Differential Complexes in Time-Periodic Gelfand-Shilov Spaces

TL;DR

This paper investigates the solvability and hypoellipticity of differential complexes on time-periodic Gelfand-Shilov spaces, extending previous scalar operator results to systems with time-dependent coefficients.

Contribution

It introduces a natural differential complex generated by evolution operators with time-dependent coefficients and characterizes its global solvability and hypoellipticity in ultradistributional spaces.

Findings

Complete characterization of solvability via Diophantine conditions

Extension of scalar operator results to differential complexes

Analysis of hypoellipticity in ultradistributional settings

Abstract

We study the global solvability of a class of differential complexes on the product manifold $\mathbb{T}^m \times \mathbb{R}^n$ associated with systems of evolution operators of the form $L_r = \partial_{t_r} + ia_r(t)P(x,D_x), r=1,\ldots,m,$ where the coefficients $a_r$ are real-valued Gevrey functions on the torus and $P(x,D_x)$ is a globally elliptic normal differential operator on $\mathbb{R}^n$. Within the framework of time-periodic Gelfand--Shilov spaces, we introduce a natural differential complex generated by these operators and investigate its solvability in both functional and ultradistributional settings.
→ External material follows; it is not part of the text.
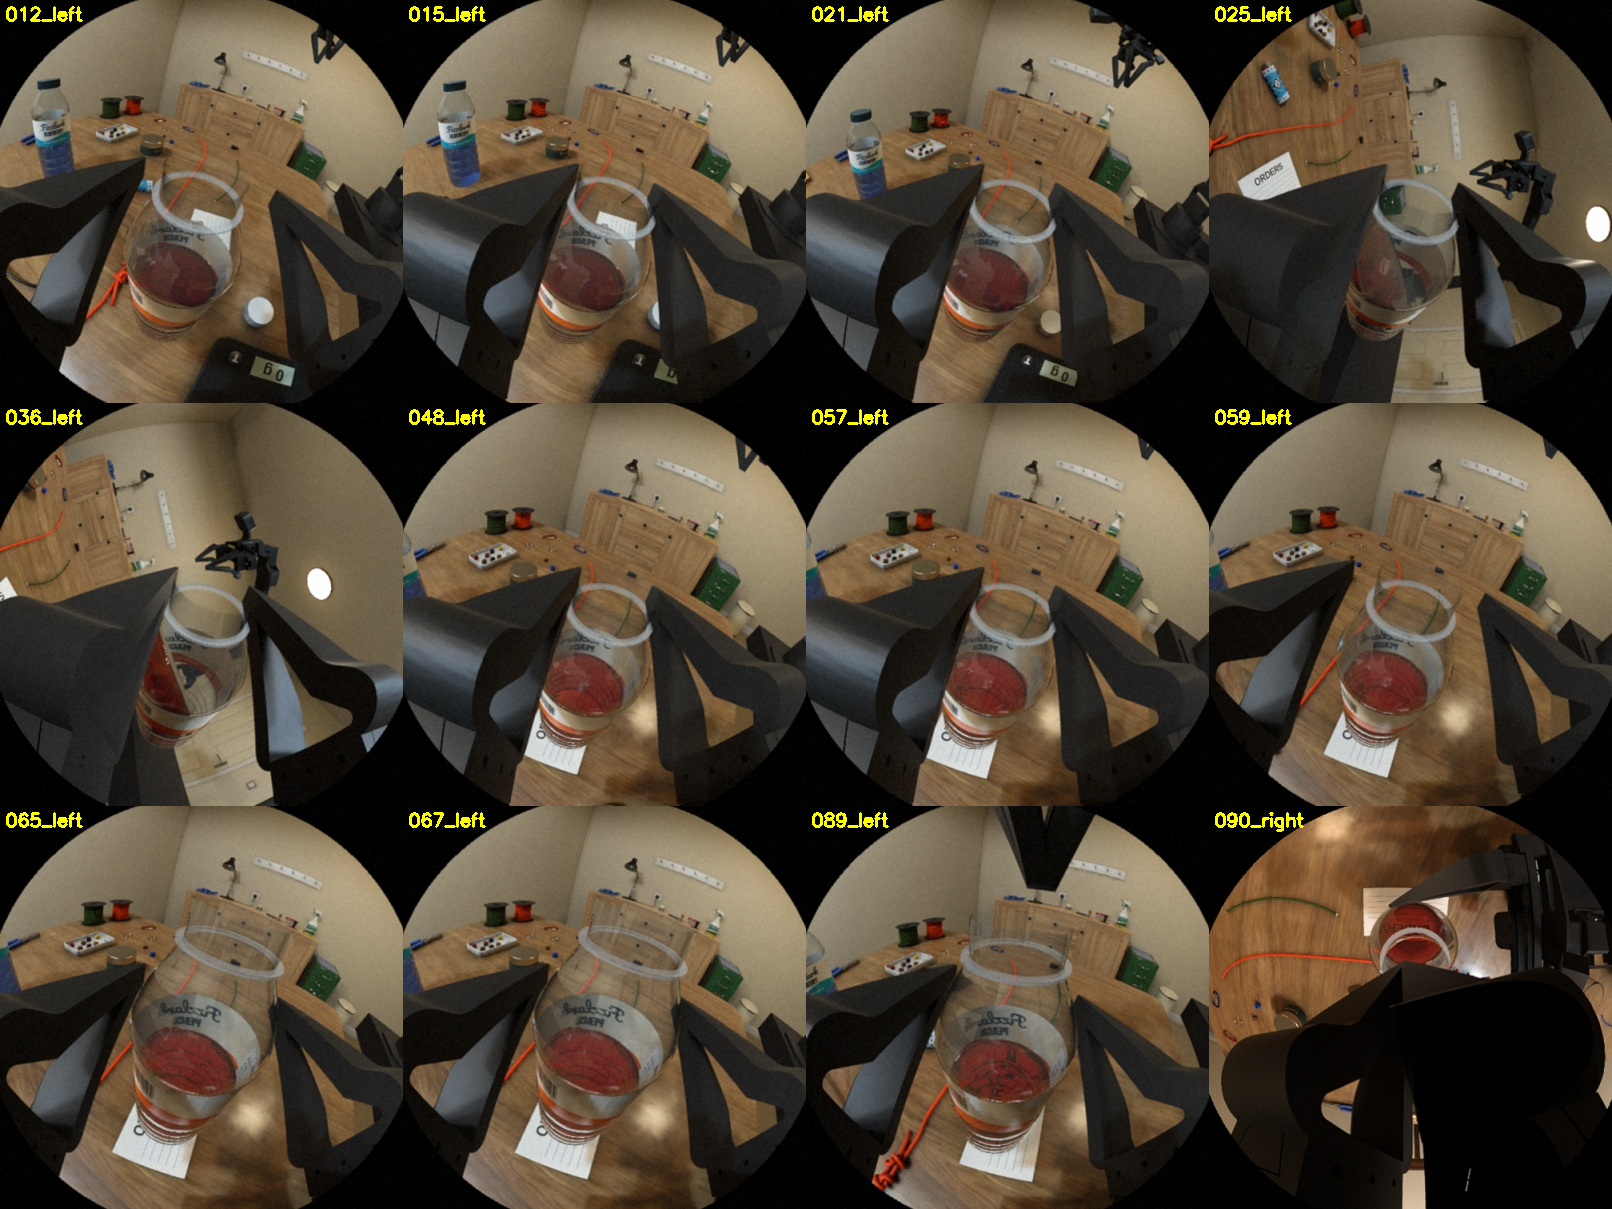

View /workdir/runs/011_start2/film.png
We provide a complete characterization of global solvability in terms of a Diophantine condition involving the constant part of the associated $1$-form and the spectrum of $P$. We also analyze global hypoellipticity of the complex. These results extend previous works on scalar operators and constant coefficient systems to the setting of differential complexes with time-dependent real coefficients.